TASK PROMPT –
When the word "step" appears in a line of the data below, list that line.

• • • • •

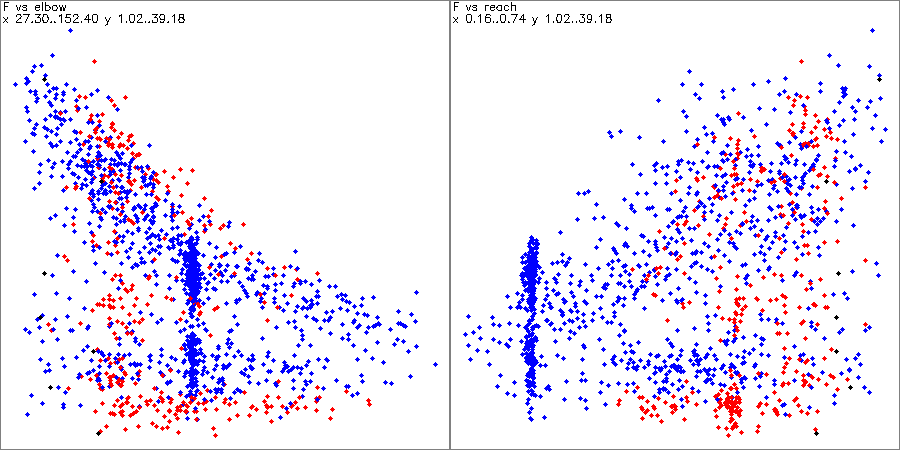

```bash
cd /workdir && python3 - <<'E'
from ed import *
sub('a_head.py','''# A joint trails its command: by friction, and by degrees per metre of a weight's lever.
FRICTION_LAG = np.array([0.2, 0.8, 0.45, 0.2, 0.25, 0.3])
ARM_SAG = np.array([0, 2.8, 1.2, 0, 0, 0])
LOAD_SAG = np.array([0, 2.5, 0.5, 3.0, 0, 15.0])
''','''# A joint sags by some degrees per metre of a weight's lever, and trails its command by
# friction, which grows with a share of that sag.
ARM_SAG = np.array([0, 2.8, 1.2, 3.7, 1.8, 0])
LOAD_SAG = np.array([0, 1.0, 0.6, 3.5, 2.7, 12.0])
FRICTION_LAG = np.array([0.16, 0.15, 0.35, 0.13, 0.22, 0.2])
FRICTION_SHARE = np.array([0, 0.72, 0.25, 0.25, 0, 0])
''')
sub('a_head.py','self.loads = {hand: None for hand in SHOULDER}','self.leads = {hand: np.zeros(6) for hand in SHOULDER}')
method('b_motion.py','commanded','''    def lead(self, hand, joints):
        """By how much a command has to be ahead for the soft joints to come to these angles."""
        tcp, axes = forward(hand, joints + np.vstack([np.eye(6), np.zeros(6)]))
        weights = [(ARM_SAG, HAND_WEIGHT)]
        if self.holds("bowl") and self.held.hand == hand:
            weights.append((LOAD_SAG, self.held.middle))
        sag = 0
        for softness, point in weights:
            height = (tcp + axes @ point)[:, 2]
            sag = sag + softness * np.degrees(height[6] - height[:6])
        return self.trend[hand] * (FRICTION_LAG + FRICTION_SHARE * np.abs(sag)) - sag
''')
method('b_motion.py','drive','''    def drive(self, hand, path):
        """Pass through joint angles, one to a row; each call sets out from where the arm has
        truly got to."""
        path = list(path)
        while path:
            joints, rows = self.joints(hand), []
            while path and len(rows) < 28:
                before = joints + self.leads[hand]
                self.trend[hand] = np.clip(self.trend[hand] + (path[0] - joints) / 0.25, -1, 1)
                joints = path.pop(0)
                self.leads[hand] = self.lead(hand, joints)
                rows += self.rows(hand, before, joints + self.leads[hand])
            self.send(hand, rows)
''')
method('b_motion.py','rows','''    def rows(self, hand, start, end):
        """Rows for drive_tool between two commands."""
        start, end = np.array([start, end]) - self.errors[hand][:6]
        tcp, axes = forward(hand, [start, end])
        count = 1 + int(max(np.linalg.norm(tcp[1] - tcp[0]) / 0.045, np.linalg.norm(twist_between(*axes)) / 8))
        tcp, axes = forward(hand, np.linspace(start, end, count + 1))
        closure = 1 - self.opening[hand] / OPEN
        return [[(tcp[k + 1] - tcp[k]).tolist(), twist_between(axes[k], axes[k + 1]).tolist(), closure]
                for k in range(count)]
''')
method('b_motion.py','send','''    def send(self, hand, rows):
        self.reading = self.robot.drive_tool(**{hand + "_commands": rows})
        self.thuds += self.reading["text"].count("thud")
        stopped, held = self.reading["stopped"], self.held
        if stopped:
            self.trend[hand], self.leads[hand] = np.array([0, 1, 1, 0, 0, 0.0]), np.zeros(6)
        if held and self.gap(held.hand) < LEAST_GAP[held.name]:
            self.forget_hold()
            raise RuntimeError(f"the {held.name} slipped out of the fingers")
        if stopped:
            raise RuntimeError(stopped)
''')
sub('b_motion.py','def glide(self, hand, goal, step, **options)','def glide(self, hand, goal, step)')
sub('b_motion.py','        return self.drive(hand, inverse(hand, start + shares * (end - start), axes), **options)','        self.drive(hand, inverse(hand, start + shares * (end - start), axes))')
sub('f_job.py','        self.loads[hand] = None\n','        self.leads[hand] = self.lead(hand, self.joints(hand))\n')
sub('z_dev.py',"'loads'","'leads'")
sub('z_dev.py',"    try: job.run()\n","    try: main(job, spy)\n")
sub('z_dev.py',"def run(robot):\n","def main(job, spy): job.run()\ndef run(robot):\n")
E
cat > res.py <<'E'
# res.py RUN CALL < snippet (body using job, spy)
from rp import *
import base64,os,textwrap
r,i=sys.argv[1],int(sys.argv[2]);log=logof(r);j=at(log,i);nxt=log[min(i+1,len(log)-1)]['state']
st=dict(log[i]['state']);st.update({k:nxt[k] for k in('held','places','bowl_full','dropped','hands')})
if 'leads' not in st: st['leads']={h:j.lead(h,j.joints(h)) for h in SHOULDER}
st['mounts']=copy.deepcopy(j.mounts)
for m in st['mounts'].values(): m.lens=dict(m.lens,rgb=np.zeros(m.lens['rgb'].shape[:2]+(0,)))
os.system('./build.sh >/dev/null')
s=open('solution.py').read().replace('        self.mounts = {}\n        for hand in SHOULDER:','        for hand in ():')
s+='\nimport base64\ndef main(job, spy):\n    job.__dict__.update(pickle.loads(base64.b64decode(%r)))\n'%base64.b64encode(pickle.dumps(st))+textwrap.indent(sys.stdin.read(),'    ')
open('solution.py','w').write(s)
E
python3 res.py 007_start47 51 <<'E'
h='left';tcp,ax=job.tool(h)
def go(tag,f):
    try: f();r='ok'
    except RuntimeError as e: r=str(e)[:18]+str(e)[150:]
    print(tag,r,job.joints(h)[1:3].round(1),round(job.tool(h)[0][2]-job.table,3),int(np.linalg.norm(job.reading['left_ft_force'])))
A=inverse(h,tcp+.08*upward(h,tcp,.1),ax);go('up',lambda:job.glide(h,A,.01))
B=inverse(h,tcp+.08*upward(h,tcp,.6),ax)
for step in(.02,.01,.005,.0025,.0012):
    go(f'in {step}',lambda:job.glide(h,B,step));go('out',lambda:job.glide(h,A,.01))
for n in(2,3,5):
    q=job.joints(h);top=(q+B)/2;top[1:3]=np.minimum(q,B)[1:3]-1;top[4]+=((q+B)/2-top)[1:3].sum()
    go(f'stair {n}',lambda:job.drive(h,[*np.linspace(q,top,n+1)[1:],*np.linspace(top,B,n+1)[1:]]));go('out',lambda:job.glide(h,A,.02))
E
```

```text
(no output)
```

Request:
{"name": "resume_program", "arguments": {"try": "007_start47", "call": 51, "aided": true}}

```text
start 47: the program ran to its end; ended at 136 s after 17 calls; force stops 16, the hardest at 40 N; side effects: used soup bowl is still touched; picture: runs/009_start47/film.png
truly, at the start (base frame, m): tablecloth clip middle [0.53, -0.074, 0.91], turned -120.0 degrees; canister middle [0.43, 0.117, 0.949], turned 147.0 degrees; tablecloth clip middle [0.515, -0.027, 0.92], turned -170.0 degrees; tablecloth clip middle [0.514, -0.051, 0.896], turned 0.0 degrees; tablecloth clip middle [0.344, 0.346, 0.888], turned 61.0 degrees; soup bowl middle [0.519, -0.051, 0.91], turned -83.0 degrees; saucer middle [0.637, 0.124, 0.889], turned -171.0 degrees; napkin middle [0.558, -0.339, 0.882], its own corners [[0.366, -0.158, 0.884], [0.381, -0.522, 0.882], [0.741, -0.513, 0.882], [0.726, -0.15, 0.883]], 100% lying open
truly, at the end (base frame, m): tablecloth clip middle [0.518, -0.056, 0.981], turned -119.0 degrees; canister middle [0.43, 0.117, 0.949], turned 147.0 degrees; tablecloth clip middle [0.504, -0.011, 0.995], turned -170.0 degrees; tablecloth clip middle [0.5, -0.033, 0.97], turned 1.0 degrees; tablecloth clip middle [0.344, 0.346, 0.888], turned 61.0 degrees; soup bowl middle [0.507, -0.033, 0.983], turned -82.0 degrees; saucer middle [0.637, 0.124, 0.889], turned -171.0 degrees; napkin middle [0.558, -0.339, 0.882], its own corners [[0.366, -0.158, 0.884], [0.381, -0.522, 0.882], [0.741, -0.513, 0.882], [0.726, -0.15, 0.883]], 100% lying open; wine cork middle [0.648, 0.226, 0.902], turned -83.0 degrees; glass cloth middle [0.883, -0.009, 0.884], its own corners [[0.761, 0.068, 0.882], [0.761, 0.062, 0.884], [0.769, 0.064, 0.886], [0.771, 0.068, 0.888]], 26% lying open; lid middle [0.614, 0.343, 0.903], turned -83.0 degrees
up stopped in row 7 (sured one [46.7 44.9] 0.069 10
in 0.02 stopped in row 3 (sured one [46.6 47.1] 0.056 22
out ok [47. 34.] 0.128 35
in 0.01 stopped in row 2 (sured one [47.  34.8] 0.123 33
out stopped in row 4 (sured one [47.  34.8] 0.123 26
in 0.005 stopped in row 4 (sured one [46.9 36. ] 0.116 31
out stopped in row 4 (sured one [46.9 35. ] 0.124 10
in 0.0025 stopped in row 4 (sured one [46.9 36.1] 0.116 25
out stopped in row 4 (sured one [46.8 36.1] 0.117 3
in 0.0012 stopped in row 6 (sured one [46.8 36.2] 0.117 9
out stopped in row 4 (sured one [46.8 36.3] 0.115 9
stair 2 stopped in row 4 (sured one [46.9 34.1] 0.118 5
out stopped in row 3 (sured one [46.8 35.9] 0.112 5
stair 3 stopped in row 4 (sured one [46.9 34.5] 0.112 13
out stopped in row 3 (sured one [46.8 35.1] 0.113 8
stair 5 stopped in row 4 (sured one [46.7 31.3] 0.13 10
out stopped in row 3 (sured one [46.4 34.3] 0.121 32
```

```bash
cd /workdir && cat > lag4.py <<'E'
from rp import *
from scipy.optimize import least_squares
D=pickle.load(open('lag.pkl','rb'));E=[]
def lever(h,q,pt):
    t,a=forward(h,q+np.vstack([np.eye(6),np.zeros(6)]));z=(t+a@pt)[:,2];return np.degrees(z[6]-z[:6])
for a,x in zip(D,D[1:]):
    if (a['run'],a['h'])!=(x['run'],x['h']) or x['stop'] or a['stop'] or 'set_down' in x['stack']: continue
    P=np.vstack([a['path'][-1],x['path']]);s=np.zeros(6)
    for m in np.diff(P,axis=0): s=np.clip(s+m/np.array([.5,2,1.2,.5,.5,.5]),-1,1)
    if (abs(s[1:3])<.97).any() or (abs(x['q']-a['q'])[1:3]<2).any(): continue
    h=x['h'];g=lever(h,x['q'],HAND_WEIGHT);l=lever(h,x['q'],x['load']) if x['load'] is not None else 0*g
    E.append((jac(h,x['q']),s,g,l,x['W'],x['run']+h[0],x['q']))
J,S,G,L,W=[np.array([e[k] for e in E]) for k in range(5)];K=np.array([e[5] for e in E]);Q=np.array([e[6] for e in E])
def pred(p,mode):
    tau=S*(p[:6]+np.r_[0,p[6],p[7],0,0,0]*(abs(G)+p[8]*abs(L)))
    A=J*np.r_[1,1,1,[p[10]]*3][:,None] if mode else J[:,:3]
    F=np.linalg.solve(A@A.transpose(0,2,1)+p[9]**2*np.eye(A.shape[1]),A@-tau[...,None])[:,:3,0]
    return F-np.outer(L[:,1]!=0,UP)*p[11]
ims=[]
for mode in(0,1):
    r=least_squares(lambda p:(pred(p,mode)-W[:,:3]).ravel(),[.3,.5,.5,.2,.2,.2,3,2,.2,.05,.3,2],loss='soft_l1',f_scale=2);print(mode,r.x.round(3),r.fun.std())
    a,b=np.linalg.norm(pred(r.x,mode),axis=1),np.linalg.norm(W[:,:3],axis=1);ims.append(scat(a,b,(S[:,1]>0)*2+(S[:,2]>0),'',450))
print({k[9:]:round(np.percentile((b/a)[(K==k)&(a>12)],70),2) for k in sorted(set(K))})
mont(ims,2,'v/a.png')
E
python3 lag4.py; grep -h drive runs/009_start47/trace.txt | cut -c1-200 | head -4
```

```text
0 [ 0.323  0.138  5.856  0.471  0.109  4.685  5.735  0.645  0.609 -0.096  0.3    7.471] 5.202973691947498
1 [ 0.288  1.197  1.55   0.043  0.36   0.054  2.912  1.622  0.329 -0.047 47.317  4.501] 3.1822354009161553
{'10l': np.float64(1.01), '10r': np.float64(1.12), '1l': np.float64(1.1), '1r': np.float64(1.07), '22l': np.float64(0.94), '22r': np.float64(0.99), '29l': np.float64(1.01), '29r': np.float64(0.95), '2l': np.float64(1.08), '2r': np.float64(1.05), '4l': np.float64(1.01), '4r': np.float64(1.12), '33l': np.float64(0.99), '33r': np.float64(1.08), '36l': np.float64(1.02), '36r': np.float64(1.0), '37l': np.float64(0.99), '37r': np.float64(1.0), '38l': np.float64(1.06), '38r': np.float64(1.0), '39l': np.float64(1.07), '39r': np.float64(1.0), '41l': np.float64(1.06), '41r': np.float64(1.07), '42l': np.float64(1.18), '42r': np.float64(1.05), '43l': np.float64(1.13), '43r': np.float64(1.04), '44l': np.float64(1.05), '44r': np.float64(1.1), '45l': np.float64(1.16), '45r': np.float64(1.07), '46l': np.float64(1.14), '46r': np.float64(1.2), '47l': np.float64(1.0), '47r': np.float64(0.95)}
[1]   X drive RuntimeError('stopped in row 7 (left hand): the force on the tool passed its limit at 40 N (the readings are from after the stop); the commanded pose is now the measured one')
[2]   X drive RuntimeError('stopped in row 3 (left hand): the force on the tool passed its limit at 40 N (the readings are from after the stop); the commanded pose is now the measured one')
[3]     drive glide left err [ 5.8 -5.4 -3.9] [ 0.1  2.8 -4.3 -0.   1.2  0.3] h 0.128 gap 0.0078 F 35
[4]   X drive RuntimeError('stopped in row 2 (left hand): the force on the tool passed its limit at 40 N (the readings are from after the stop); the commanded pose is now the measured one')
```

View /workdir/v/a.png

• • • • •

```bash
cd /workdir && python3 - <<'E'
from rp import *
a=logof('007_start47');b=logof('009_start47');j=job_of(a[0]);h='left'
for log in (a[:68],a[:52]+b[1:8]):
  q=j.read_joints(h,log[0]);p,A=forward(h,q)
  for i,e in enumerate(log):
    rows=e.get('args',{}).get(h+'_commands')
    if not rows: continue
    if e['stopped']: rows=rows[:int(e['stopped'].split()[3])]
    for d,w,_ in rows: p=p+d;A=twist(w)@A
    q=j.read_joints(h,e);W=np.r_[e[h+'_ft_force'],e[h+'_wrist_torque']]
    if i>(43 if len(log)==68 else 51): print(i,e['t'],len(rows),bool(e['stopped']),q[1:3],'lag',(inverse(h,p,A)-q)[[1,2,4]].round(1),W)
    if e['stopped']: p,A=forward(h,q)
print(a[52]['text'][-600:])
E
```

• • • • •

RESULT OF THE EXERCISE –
sub('b_motion.py','def glide(self, hand, goal, step, **options)','def glide(self, hand, goal, step)')
for step in(.02,.01,.005,.0025,.0012):
    go(f'in {step}',lambda:job.glide(h,B,step));go('out',lambda:job.glide(h,A,.01))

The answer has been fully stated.